Colonial Love Q & A: Les & Kathy


Thanks to Leslie Megyeri, GWSB MBA ’80, CCAS BA ’63, and Kathy Megyeri, CCAS MA ’82, GSEHD MA ’69, for sharing their story!

Where did you meet on campus? I met my future husband in Professor Hennigan’s speech class in the basement of Lisner Auditorium during the summer of 1963. I thought then that I wanted to be a speech therapist and since he wanted to get rid of his Hungarian accent, we were paired in class to work on language skills, but both of us failed because he still has his accent and I never pursued speech therapy as a career.

What were your first impressions of each other? Back then, Les Megyeri was a debonair European who wore a white summer suit to class so I was immediately smitten.

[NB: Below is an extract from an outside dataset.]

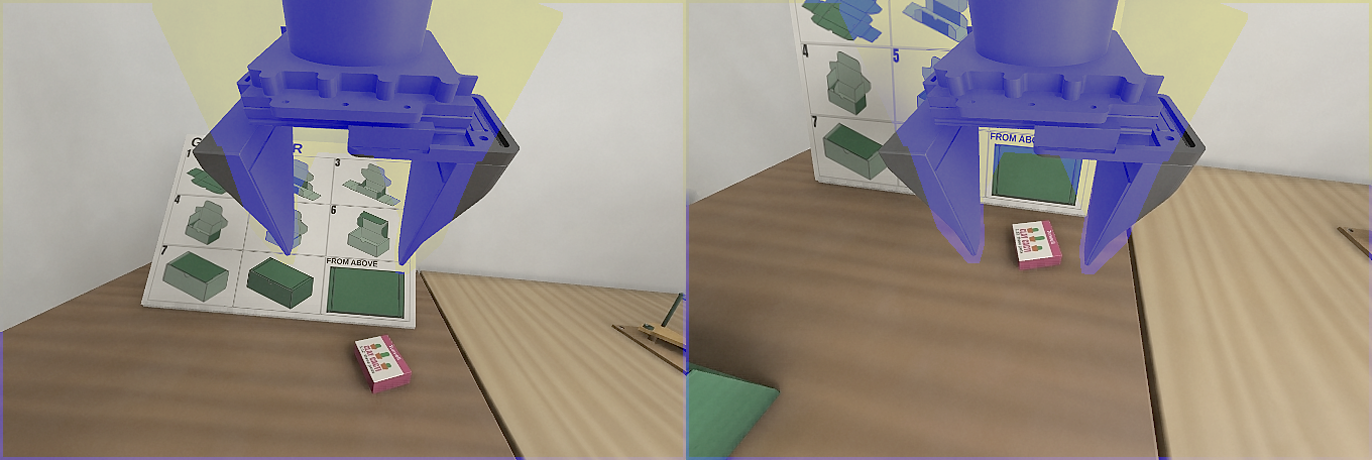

What #onlyatGW moment did you share as a couple? On our first date, we joined a large group of GW students marching to the National Mall to hear someone by the name of Marian Anderson sing and a speaker known as Dr. Martin Luther King. Little did we know then of the future significance of this historical event. On our second date, out of curiosity, we attended a Barry Goldwater for President rally at the D.C. National Guard Armory. We were met at the door by a girl called Hillary Rodham, an enthusiastic supporter who later became the foremost Democratic standard-bearer after marrying Bill Clinton and running for president herself. Those are the kinds of historical events that GW students are privy to during their time in Washington.

Tell us about your last visit to GW together or how GW has remained important in your life. I continued to support my husband’s educational pursuits at GW while teaching high school English for the next 34 years. After earning his BA in economics, he went on to earn a law degree, his MBA, and a CPA from the school and eventually retired from a career on Capitol Hill. Because we are so grateful for all that GW has offered us, we are now active in the Heritage Society and the Luther Rice Society and have pledged to leave our estate to the school and have helped to endow a chair in government contracts at GW’s law school.  

Anything else you want to share? Our love affair with GW only grows over time as we are able to maintain contact with GW students, faculty, and staff that keeps us engaged, alert, and involved with campus life and national issues. What is most surprising and gratifying to us is that students actually come up to us at events and thank us for our gifts to the school. They have no reason to even know us or be cognizant of our commitment to GW, and yet they are so appreciative that we encourage others every chance we get to leave an active and living legacy even in some small way as each donation has an impact. Thus, our love affair  is reciprocal, lasting, meaningful, and fulfilling.